If the importance of tech to the economy needed a further boost, it got it during President Obama's State of the Union Address. "A once-shuttered warehouse is now a state-of-the art lab where new workers are mastering the 3D printing that has the potential to revolutionize the way we make almost everything," said President Obama.
The traditional thinking has been if you want to be the next Apple, Facebook, or Google you have to take your idea West. The new thinking, not necessarily so.
"You see the light bulb go on that no longer do we have to say to ourselves, Silicon Valley is the only place I can go if I have a startup dream," says Donna Harris, 1776 Co-Founder.
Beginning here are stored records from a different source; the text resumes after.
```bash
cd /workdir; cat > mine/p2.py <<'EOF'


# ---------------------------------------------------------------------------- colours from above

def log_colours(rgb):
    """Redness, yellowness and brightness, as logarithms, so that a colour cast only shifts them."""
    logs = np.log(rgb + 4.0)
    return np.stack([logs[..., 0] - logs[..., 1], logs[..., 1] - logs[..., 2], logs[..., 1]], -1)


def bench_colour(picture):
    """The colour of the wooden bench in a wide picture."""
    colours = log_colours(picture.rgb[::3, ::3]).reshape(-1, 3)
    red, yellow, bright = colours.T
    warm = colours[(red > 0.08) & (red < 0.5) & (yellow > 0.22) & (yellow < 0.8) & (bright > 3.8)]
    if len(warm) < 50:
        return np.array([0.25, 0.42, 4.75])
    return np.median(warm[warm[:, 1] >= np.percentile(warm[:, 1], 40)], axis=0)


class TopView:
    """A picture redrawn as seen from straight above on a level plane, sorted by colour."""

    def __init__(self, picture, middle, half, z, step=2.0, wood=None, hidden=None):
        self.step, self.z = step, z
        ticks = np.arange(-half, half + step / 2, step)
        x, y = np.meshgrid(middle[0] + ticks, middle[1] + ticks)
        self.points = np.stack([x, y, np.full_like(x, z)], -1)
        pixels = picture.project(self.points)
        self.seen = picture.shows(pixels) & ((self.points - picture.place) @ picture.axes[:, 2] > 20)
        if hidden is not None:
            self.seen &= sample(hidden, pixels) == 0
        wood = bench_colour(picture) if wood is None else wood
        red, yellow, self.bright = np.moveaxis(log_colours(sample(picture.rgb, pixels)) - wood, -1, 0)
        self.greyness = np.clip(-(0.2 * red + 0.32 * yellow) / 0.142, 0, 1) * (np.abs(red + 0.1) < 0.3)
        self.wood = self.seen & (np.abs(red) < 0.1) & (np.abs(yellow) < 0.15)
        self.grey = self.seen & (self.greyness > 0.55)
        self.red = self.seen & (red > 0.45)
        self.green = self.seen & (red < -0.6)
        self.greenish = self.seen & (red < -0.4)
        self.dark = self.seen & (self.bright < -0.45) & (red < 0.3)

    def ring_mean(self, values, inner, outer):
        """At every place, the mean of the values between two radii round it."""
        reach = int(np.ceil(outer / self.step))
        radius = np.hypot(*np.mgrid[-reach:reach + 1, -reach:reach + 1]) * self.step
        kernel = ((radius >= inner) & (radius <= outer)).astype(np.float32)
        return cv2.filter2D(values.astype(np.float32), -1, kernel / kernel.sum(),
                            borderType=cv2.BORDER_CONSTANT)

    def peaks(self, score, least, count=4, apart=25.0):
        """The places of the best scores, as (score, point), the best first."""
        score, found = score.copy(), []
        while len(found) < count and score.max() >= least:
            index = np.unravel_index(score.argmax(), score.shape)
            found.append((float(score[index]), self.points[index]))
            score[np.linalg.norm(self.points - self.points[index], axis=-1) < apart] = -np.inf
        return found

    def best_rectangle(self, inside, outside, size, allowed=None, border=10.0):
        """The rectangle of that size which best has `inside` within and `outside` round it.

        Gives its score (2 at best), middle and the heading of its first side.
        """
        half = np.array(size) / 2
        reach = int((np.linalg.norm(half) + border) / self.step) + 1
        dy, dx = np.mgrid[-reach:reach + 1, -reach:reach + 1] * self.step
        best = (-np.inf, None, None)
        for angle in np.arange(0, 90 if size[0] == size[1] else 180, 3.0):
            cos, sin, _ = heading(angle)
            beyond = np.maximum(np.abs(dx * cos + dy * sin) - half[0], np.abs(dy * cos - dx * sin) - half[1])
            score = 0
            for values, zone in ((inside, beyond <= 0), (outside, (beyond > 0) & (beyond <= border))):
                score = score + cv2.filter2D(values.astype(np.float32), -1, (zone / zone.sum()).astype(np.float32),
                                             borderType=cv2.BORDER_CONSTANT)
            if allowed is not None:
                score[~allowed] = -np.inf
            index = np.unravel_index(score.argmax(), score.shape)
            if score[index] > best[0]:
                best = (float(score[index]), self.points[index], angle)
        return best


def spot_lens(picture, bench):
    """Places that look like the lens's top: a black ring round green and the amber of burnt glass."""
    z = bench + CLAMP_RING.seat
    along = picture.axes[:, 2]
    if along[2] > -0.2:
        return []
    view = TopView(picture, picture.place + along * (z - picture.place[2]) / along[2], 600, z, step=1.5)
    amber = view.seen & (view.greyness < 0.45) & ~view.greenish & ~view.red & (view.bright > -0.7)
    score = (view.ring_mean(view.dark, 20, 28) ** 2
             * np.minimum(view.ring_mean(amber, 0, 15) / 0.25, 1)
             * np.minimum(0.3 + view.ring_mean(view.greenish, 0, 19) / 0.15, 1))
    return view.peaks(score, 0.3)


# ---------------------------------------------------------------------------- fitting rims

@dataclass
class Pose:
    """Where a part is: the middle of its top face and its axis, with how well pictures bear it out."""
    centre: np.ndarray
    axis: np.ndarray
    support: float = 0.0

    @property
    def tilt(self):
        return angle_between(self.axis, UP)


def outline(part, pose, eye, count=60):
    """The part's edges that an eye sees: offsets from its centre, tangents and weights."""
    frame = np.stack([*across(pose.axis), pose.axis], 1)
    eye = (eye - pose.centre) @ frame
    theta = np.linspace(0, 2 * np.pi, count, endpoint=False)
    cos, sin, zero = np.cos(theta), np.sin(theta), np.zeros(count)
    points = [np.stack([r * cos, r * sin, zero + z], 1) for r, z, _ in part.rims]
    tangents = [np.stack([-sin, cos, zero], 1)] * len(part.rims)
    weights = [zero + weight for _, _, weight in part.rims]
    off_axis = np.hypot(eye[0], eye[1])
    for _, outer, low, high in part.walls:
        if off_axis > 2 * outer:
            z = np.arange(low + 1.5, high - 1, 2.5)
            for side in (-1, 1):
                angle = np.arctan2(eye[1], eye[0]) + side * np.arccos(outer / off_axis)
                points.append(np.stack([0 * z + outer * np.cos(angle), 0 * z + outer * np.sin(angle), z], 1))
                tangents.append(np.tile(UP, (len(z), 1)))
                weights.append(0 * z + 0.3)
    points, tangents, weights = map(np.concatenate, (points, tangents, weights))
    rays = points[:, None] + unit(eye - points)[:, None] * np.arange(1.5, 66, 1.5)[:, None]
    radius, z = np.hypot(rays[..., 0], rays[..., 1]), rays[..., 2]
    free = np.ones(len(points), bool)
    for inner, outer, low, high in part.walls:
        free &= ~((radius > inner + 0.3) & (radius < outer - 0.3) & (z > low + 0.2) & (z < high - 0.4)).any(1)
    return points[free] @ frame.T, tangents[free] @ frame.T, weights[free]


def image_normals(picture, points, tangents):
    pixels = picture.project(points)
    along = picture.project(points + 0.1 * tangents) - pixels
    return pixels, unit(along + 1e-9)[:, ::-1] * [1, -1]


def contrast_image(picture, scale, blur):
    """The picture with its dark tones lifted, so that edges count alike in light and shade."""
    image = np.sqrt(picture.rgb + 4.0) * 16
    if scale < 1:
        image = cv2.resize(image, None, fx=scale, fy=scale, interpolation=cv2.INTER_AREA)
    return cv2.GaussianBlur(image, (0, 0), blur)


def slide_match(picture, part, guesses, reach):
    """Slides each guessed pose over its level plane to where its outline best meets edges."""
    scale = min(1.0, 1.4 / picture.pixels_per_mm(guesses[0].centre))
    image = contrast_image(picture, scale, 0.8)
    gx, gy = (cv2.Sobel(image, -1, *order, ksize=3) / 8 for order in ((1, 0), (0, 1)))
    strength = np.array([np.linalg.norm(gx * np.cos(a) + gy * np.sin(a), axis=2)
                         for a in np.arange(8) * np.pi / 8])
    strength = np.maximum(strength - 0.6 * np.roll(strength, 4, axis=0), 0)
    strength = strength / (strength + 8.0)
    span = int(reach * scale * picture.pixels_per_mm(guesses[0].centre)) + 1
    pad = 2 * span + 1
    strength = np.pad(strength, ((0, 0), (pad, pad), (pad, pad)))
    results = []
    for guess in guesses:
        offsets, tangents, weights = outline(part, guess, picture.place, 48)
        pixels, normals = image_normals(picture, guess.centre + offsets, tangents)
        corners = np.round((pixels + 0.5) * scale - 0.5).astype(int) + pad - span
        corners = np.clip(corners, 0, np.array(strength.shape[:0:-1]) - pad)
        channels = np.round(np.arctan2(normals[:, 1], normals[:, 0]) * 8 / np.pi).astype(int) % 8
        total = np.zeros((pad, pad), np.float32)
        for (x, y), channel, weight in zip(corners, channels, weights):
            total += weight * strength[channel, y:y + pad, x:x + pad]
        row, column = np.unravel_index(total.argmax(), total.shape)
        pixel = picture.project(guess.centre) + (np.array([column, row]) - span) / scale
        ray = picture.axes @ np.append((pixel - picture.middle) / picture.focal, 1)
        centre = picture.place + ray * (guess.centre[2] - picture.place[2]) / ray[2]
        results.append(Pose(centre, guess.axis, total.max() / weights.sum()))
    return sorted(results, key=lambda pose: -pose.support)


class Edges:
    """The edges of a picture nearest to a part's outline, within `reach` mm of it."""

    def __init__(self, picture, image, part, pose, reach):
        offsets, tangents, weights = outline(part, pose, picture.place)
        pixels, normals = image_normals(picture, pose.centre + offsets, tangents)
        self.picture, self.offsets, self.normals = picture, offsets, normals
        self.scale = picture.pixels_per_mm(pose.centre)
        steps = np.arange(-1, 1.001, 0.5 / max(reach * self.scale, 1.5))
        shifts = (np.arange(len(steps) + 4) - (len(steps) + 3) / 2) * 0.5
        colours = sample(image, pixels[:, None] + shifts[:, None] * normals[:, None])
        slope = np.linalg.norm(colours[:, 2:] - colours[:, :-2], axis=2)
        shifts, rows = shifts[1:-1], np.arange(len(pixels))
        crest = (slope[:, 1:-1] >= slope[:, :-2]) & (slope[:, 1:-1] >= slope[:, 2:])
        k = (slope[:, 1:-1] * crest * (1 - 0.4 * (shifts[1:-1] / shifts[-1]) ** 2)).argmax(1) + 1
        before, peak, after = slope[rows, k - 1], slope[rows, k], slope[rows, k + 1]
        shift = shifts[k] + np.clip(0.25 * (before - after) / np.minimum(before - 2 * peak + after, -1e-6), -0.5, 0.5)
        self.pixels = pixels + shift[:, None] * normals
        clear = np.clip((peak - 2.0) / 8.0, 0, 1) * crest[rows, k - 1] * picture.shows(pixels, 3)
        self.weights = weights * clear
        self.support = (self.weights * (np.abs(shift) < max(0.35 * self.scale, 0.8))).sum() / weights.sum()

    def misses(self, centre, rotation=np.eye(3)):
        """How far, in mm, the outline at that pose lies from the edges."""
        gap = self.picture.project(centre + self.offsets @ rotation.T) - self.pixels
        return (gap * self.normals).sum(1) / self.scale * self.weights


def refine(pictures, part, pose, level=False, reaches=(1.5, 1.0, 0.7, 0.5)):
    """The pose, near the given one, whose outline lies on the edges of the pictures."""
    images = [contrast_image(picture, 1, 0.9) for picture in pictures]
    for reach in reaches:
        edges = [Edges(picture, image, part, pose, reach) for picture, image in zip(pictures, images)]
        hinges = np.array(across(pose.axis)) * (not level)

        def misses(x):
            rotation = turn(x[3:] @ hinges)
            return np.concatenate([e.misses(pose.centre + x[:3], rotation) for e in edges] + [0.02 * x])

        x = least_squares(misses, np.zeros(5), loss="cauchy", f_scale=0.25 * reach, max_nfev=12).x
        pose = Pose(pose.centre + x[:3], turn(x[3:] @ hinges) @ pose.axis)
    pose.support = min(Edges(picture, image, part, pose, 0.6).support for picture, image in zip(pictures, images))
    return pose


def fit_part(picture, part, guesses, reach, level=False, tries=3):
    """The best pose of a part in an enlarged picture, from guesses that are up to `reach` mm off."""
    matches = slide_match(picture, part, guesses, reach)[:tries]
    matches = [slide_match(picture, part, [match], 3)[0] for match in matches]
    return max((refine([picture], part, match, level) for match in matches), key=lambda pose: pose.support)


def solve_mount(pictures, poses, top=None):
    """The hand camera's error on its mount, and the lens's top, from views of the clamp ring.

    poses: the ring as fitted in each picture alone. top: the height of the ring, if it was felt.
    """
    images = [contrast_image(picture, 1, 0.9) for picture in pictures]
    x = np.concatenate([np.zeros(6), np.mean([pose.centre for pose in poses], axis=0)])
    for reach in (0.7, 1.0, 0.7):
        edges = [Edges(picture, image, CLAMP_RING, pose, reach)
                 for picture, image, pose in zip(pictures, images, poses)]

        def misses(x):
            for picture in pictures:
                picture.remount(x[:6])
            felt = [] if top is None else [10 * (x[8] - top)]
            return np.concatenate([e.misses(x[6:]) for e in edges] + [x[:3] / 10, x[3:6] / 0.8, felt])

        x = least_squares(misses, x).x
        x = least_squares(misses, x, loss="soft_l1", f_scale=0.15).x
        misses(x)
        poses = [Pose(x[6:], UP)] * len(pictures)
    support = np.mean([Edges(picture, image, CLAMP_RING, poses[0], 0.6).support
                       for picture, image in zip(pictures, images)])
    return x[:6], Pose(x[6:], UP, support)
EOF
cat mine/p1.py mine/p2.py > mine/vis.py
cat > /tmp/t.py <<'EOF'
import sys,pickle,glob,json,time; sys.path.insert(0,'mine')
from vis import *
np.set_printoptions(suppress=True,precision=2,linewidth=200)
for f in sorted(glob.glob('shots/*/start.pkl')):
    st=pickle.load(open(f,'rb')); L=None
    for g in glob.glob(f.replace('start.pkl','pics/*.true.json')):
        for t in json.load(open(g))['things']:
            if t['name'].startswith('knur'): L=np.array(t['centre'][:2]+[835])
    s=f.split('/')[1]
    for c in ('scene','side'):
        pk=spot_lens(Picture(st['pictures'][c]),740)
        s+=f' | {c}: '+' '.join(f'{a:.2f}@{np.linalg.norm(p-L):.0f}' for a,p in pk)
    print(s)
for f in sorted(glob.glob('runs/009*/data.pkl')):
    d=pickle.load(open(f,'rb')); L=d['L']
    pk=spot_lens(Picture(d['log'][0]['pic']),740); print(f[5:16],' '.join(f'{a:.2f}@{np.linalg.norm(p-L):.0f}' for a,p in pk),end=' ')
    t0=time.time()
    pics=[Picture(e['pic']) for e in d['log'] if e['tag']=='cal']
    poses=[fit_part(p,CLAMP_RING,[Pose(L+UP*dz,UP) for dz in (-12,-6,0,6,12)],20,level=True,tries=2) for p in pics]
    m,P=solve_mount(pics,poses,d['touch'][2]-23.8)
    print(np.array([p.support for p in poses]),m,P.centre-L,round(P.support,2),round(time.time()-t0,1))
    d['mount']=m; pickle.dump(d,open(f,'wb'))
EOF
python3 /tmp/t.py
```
That's one of the principles behind 1776, which will soon occupy space in downtown Washington D.C., one example of a tech hub far from Silicon Valley. "We talk about being founded by founders. And every city in America really has a core strength of really being built largely by entrepreneurs," says Scott Case, Startup America Partnership CEO.
The goal, bringing young companies together in a campus of sorts, creating a community among them, and helping them find ways to maximize the city around them, rather than leave home base.
Silicon Valley has some awesome assets that are really unique to that ecosystem. We have assets here in D.C. that are unique to our eco-system and it's all about how do we build a startup community that derives from those assets," says Evan Burfield, 1776 Co-Founder.
It's a concept budding entrepreneurs can apply in any city.